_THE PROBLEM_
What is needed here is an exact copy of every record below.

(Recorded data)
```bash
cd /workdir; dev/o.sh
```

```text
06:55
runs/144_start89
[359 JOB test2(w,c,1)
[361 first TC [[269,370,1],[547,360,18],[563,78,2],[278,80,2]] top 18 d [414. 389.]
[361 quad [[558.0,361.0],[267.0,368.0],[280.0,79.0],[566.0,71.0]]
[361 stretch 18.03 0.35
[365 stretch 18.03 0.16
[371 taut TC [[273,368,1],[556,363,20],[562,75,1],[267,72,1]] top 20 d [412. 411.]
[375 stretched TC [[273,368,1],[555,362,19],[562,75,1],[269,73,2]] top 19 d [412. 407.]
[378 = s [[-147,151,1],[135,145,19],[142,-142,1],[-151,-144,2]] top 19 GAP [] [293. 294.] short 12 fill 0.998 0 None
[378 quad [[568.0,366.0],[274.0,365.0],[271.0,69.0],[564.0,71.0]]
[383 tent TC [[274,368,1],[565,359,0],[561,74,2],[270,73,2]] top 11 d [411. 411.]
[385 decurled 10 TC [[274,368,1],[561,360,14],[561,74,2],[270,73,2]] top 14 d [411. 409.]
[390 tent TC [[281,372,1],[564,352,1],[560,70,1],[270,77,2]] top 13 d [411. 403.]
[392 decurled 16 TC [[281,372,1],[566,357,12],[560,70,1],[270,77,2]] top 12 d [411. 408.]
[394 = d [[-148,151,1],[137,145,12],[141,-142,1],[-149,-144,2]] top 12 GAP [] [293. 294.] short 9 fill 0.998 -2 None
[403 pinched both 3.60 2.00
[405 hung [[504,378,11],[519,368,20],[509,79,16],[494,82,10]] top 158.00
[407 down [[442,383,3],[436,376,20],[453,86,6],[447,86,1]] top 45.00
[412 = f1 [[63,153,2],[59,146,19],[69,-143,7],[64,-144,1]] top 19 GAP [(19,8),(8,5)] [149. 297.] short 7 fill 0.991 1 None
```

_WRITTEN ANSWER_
```bash
cd /workdir; dev/o.sh
```

```text
06:55
runs/144_start89
[359 JOB test2(w,c,1)
[361 first TC [[269,370,1],[547,360,18],[563,78,2],[278,80,2]] top 18 d [414. 389.]
[361 quad [[558.0,361.0],[267.0,368.0],[280.0,79.0],[566.0,71.0]]
[361 stretch 18.03 0.35
[365 stretch 18.03 0.16
[371 taut TC [[273,368,1],[556,363,20],[562,75,1],[267,72,1]] top 20 d [412. 411.]
[375 stretched TC [[273,368,1],[555,362,19],[562,75,1],[269,73,2]] top 19 d [412. 407.]
[378 = s [[-147,151,1],[135,145,19],[142,-142,1],[-151,-144,2]] top 19 GAP [] [293. 294.] short 12 fill 0.998 0 None
[378 quad [[568.0,366.0],[274.0,365.0],[271.0,69.0],[564.0,71.0]]
[383 tent TC [[274,368,1],[565,359,0],[561,74,2],[270,73,2]] top 11 d [411. 411.]
[385 decurled 10 TC [[274,368,1],[561,360,14],[561,74,2],[270,73,2]] top 14 d [411. 409.]
[390 tent TC [[281,372,1],[564,352,1],[560,70,1],[270,77,2]] top 13 d [411. 403.]
[392 decurled 16 TC [[281,372,1],[566,357,12],[560,70,1],[270,77,2]] top 12 d [411. 408.]
[394 = d [[-148,151,1],[137,145,12],[141,-142,1],[-149,-144,2]] top 12 GAP [] [293. 294.] short 9 fill 0.998 -2 None
[403 pinched both 3.60 2.00
[405 hung [[504,378,11],[519,368,20],[509,79,16],[494,82,10]] top 158.00
[407 down [[442,383,3],[436,376,20],[453,86,6],[447,86,1]] top 45.00
[412 = f1 [[63,153,2],[59,146,19],[69,-143,7],[64,-144,1]] top 19 GAP [(19,8),(8,5)] [149. 297.] short 7 fill 0.991 1 None
```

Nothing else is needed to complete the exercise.